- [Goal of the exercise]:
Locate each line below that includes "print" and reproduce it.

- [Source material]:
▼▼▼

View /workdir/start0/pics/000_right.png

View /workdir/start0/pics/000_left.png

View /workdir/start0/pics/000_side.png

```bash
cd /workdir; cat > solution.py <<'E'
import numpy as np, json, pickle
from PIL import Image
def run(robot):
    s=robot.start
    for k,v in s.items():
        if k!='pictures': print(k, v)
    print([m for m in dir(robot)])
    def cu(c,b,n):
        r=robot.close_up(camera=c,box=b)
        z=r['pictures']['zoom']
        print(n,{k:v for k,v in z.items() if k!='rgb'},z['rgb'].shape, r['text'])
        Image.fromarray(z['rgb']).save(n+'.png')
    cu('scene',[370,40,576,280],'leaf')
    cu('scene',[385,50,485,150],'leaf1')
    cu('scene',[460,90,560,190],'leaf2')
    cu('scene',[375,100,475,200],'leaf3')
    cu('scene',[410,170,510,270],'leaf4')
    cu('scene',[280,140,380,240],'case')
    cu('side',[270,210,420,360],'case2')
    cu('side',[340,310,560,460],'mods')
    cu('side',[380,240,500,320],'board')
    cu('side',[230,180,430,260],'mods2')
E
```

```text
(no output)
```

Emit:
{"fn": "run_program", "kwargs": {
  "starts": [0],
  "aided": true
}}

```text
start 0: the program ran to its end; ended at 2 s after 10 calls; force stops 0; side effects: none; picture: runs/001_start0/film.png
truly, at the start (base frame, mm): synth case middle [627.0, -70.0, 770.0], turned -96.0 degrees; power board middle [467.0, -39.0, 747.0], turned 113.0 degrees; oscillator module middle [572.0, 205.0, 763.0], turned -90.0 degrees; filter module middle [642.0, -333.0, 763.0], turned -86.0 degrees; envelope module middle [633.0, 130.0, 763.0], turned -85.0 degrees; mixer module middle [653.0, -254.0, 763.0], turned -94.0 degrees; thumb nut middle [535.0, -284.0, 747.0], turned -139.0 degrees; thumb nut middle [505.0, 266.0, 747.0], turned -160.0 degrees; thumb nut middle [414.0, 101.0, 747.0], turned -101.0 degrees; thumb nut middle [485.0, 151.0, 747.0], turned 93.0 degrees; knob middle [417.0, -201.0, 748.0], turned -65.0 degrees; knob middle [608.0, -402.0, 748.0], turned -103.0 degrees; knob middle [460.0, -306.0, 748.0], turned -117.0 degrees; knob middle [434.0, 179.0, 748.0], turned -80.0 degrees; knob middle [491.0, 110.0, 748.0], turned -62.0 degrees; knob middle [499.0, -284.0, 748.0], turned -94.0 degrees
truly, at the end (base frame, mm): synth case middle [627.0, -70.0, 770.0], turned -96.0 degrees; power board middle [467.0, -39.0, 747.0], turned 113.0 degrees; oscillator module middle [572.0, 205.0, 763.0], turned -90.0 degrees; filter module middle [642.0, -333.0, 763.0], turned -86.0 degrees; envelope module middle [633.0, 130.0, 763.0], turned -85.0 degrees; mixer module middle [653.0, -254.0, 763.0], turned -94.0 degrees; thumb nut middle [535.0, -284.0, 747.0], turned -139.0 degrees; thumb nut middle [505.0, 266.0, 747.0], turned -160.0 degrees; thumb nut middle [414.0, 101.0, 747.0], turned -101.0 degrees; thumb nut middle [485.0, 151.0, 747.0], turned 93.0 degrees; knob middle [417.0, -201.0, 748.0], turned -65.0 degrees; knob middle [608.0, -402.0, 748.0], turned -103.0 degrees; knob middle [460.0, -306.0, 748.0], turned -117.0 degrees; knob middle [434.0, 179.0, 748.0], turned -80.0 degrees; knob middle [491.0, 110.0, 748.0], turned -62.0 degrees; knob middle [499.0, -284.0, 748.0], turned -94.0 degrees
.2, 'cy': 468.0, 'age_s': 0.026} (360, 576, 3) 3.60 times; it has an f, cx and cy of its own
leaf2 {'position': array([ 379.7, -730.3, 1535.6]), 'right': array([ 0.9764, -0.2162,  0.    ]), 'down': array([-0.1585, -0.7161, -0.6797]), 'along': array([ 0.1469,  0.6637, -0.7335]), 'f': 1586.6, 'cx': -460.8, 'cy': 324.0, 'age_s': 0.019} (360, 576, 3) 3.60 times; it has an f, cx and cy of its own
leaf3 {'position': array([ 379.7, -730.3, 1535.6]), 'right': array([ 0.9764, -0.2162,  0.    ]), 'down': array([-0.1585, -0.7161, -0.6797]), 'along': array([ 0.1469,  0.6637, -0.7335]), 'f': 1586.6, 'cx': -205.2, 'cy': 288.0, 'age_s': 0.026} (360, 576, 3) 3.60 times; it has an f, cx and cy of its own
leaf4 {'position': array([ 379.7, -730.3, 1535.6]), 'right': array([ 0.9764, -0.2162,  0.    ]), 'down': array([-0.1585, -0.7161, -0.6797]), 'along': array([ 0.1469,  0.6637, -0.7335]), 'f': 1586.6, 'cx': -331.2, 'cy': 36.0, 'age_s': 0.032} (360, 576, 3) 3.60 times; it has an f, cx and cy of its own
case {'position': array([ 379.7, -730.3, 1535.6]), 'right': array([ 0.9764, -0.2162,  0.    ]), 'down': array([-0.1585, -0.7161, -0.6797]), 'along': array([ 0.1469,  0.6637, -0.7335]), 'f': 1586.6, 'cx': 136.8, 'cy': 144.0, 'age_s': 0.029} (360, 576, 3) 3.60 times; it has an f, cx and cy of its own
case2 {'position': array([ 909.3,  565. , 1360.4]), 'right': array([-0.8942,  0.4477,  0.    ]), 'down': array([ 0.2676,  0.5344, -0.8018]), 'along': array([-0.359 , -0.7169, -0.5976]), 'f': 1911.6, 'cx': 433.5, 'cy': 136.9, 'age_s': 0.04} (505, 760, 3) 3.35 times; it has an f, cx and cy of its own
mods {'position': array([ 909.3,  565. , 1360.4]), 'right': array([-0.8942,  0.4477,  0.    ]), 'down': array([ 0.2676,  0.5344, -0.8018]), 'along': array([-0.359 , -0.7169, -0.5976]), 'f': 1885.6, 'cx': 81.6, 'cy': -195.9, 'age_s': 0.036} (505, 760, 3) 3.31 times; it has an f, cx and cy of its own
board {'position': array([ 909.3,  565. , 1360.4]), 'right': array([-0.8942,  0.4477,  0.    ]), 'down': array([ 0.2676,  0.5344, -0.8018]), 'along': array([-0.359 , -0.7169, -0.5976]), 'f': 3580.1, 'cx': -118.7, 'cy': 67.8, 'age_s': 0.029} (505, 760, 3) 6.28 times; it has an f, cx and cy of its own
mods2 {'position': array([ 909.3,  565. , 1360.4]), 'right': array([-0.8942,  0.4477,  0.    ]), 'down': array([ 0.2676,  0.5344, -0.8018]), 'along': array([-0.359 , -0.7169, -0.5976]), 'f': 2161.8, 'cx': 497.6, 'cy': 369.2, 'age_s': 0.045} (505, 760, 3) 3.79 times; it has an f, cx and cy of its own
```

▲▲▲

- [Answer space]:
        if k!='pictures': print(k, v)
    print([m for m in dir(robot)])
        print(n,{k:v for k,v in z.items() if k!='rgb'},z['rgb'].shape, r['text'])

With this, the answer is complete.